In the midst of this world of intellectual life and labour, Rabanus continued for some years to train the first minds of Germany, and counted among his pupils the most celebrated men of the age, such as Lupus of Ferrières, Walafrid Strabo, and Ruthard of Hirsauge, the latter of whom was the first who read profane letters to the brethren of his convent “after the manner of Fulda.” Lupus was a monk of Ferrières, where he had been carefully educated by the abbot Aldric, who was a pupil of Sigulf, and had acted for some time as assistant to Alcuin in the school of Tours. Aldric afterwards became Archbishop of Sens, and sent Lupus to complete his education at Fulda, under Rabanus. Like all the scholars of Ferrières, Lupus had a decided taste for classical literature; the love of letters had been, to use his own expression, innate in him from a child, and he was considered the best Latinist of his time. His studies at Fulda were chiefly theological, and he applied to them with great ardour, without, however, forgetting “his dear humanities.” It would even seem that he taught them at Fulda, thus returning one benefit for another. The monastery was not far from that of Seligenstadt, where Eginhard, the secretary and biographer of Charlemagne, was their abbot. A friendship, based on similarity of tastes, sprang up between him and Lupus, and was maintained by a correspondence, much of which is still preserved. Lupus always reckoned Eginhard as one of his masters; not that he directly received any lessons from him, but on account of the assistance which the abbot rendered him by the loan of valuable books. In one of his earliest letters to this good friend he begs for a copy of Cicero’s “Rhetoric,” his own being imperfect, as well as for the “Attic Nights” of Aulus Gellius, which were not then to be found in the Fulda library. In another letter, he consults him on the exact prosody of certain Latin words, and begs him to send the proper size of the Uncial letters used in manuscripts of that century.
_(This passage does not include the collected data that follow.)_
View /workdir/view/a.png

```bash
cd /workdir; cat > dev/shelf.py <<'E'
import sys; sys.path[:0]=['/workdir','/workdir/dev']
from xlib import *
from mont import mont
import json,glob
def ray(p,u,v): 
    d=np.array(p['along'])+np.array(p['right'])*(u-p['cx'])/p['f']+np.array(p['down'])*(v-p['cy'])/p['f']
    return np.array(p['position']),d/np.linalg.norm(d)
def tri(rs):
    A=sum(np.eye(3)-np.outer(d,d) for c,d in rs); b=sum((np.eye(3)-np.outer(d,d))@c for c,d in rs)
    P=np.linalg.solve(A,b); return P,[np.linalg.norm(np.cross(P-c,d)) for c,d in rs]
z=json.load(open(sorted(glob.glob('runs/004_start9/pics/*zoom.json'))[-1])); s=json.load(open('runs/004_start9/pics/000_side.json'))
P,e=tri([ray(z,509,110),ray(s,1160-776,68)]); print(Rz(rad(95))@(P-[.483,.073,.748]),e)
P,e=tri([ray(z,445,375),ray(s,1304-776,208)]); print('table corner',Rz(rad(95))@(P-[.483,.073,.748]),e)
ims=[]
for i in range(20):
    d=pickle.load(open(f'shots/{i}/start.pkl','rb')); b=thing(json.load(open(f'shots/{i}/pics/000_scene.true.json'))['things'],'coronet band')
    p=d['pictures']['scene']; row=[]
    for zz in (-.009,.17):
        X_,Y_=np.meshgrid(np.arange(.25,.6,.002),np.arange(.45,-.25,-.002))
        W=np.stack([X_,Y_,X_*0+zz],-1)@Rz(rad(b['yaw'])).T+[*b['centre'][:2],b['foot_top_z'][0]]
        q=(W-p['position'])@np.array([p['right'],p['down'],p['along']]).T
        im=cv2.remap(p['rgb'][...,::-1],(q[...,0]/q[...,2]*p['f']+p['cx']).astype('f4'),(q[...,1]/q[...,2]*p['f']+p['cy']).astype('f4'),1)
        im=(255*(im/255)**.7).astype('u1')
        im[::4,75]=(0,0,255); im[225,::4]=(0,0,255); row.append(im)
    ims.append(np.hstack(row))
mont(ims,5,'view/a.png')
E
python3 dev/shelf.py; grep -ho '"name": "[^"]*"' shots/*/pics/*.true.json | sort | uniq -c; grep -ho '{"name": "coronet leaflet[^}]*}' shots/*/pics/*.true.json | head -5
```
Among the fellow-students of Lupus at this time was Walafrid Strabo, a man of very humble birth, whose precocious genius had early made him known in the world of letters. In spite of the unfortunate personal defect which earned him his surname of Strabo, (or the lame), Walafrid’s Latin verses had gained him respect among learned men at the age of fifteen, and they are favourably noticed even by critics of our own time. He had received his early training in the monastery of Reichnau, the situation of which was well fitted to nurture a poetic genius. His masters had been Tetto and Wettin, the latter of whom was author of that terrible “Vision of Purgatory” which left an indelible impress on the popular devotion of Christendom. From Reichnau he was sent by his superiors to study at Fulda, where he acquired a taste for historical pursuits, and is said to have assisted in the compilation of the annals of the monastery. It was out of the Fulda library that he collected the materials for his great work, the Gloss, or Commentary on the Text of Scripture, gathered from the writings of the Fathers. It received many additions and improvements from subsequent writers, and, for more than six hundred years, continued to be the most popular explanation of the Sacred text in use among theologians. Returning to Reichnau, Walafrid was appointed to the office of scholasticus, and filled it with such success as fairly to establish the reputation of that monastic school. Ermanric, one of his pupils, says of him, that to the end of his life he continued to exhibit the same delightful union of learning and simplicity which had endeared him to his masters and school-fellows. Even after he was appoined abbot, he found his chief pleasure in study, teaching, and writing verses, and would steal away from the weightier cares of his office to take a class in his old school and expound to them a passage of Virgil. Neither old age nor busy practical duties dried up the fount of Abbot Walafrid’s inspiration, and we find him in his declining years writing his poems entitled “Hortulus,” wherein he describes with charming freshness of imagery, the little garden blooming beneath the window of his cell, and the beauty and virtue of the different flowers which he loved to cultivate with his own hands.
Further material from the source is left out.